= Ambush defence =

Type of defence in UK law

An ambush defence is one in which defence evidence - notably from expert witnesses - has not been adduced in advance to the prosecuting authorities, leading to their inability to rebut it. The term is used in United Kingdom jurisprudence. Since 1987, the possibility of the ambush defence has been much reduced by The Crown Court (Advance Notice of Expert Evidence) Rules 1987, made under section 81 of the Police and Criminal Evidence Act 1984, which in essence require the defence to provide the prosecution with copies of expert witness reports in sufficient time for the prosecution to consider the nature of and if necessary prepare rebuttal evidence opposing the report.

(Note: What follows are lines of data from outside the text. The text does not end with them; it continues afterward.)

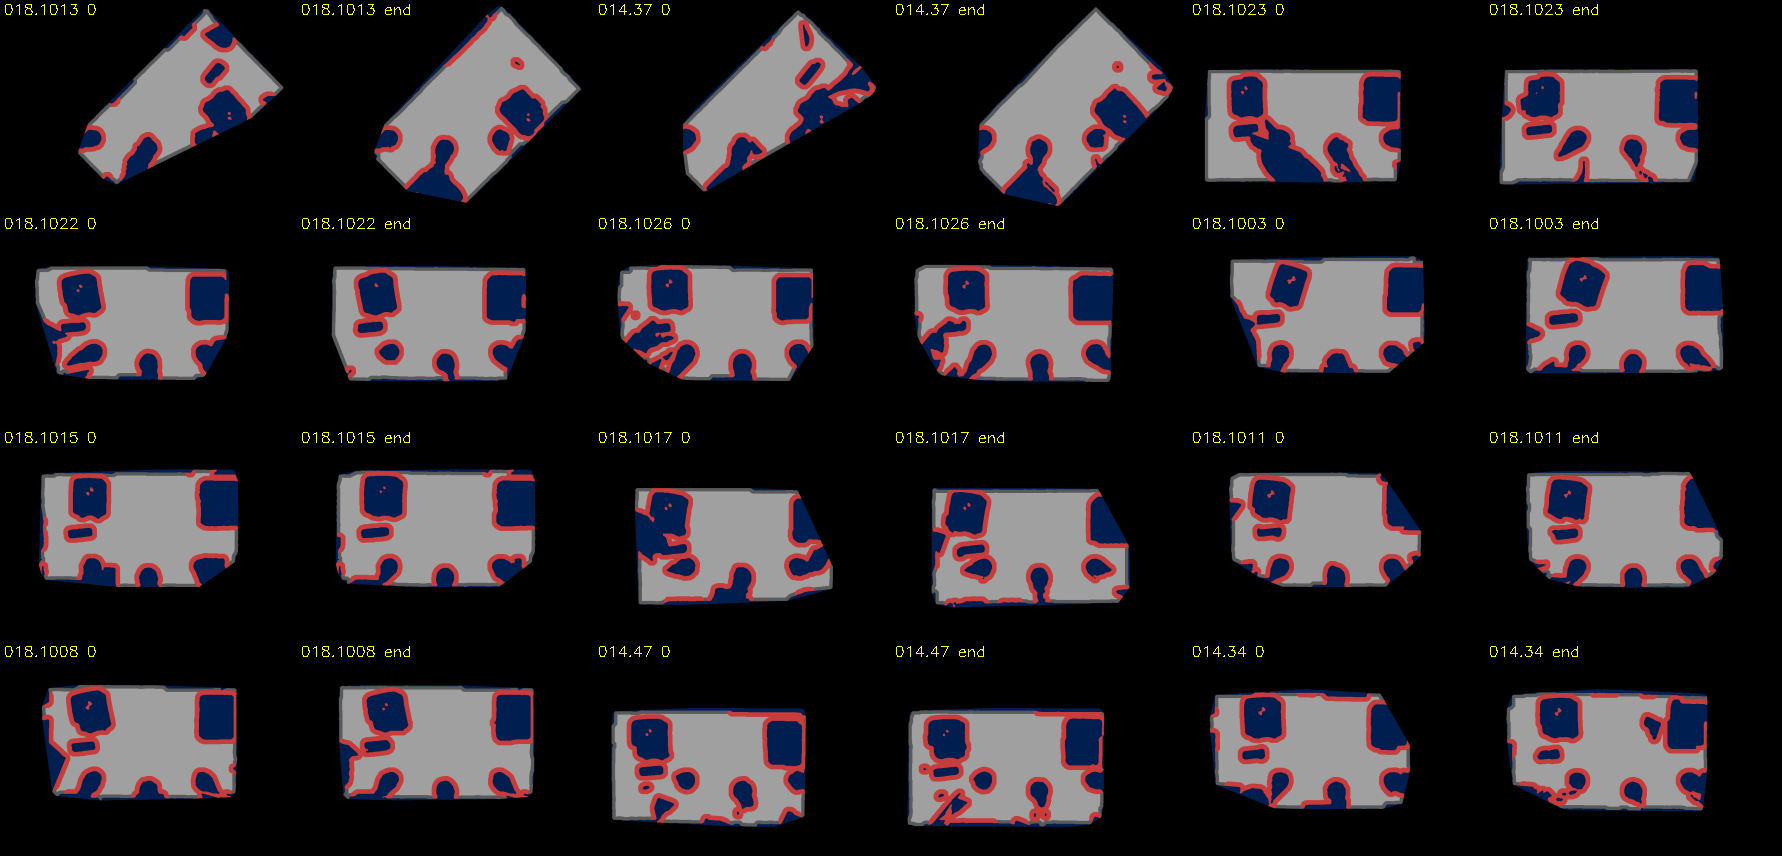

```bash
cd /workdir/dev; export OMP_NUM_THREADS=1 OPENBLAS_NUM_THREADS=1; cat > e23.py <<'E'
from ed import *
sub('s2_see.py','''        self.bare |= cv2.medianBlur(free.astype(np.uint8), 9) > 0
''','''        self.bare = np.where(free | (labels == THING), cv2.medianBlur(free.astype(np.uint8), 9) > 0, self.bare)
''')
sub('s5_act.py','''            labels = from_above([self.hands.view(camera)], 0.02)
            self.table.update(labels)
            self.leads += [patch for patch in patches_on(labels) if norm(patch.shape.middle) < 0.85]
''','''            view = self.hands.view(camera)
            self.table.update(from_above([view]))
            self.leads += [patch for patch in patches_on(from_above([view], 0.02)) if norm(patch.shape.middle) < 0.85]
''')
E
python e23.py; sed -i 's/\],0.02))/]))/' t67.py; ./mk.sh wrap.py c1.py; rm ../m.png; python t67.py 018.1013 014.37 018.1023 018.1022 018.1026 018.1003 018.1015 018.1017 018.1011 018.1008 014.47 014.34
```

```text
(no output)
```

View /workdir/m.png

An example of the ambush defence is found in a paper given by Judge John Milford QC at a 1994 Joint Conference entitled "Beyond reasonable doubt" organised by the Royal Society of Medicine and the Expert Witness Institute. Discussing the trial of a train driver following the 1984 derailment of a train near Morpeth he wrote:

The case of R v Allen 1985 illustrates the position which applied hitherto. The driver of a train which came off the rails at the Morpeth curve was prosecuted for driving under the influence of alcohol. However, the defence at the last minute provided medical evidence which suggested that at certain times the driver might pass out and the prosecution not having prior knowledge of this were unable to rebut it. The driver was acquitted.